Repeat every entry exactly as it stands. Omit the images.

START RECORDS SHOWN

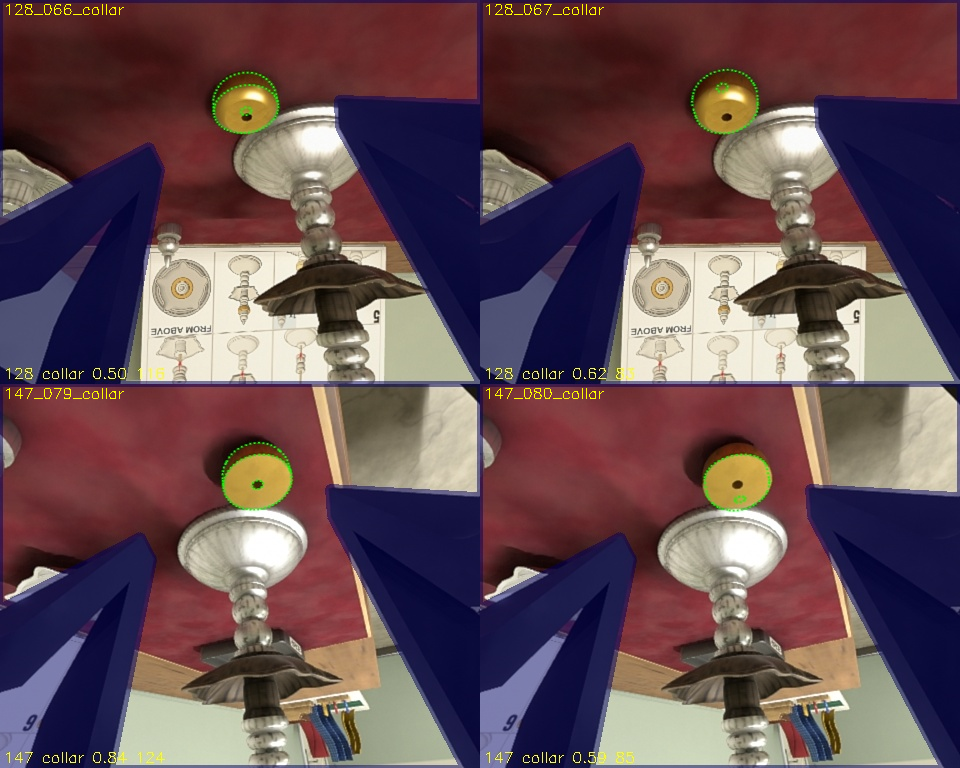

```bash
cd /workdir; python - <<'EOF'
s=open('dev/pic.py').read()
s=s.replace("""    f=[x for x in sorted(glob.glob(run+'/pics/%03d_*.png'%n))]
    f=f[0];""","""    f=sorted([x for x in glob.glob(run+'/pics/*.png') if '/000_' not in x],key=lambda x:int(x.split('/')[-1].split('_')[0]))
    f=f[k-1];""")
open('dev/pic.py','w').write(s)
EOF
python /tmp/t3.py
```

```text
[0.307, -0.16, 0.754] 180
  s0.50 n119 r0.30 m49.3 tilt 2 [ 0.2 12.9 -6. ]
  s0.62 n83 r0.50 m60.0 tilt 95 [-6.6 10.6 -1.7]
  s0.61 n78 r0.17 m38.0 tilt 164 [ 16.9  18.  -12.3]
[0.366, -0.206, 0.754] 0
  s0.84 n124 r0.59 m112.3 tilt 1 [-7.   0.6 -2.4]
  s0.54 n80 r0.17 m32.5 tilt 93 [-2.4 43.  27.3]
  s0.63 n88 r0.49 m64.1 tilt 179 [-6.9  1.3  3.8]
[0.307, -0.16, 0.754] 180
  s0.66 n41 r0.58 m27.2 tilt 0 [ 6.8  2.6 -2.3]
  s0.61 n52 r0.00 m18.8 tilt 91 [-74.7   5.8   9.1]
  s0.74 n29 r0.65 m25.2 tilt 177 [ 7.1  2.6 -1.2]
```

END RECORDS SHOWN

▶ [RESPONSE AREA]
```bash
cd /workdir; python - <<'EOF'
s=open('dev/pic.py').read()
s=s.replace("""    f=[x for x in sorted(glob.glob(run+'/pics/%03d_*.png'%n))]
    f=f[0];""","""    f=sorted([x for x in glob.glob(run+'/pics/*.png') if '/000_' not in x],key=lambda x:int(x.split('/')[-1].split('_')[0]))
    f=f[k-1];""")
open('dev/pic.py','w').write(s)
EOF
python /tmp/t3.py
```

```text
[0.307, -0.16, 0.754] 180
  s0.50 n119 r0.30 m49.3 tilt 2 [ 0.2 12.9 -6. ]
  s0.62 n83 r0.50 m60.0 tilt 95 [-6.6 10.6 -1.7]
  s0.61 n78 r0.17 m38.0 tilt 164 [ 16.9  18.  -12.3]
[0.366, -0.206, 0.754] 0
  s0.84 n124 r0.59 m112.3 tilt 1 [-7.   0.6 -2.4]
  s0.54 n80 r0.17 m32.5 tilt 93 [-2.4 43.  27.3]
  s0.63 n88 r0.49 m64.1 tilt 179 [-6.9  1.3  3.8]
[0.307, -0.16, 0.754] 180
  s0.66 n41 r0.58 m27.2 tilt 0 [ 6.8  2.6 -2.3]
  s0.61 n52 r0.00 m18.8 tilt 91 [-74.7   5.8   9.1]
  s0.74 n29 r0.65 m25.2 tilt 177 [ 7.1  2.6 -1.2]
```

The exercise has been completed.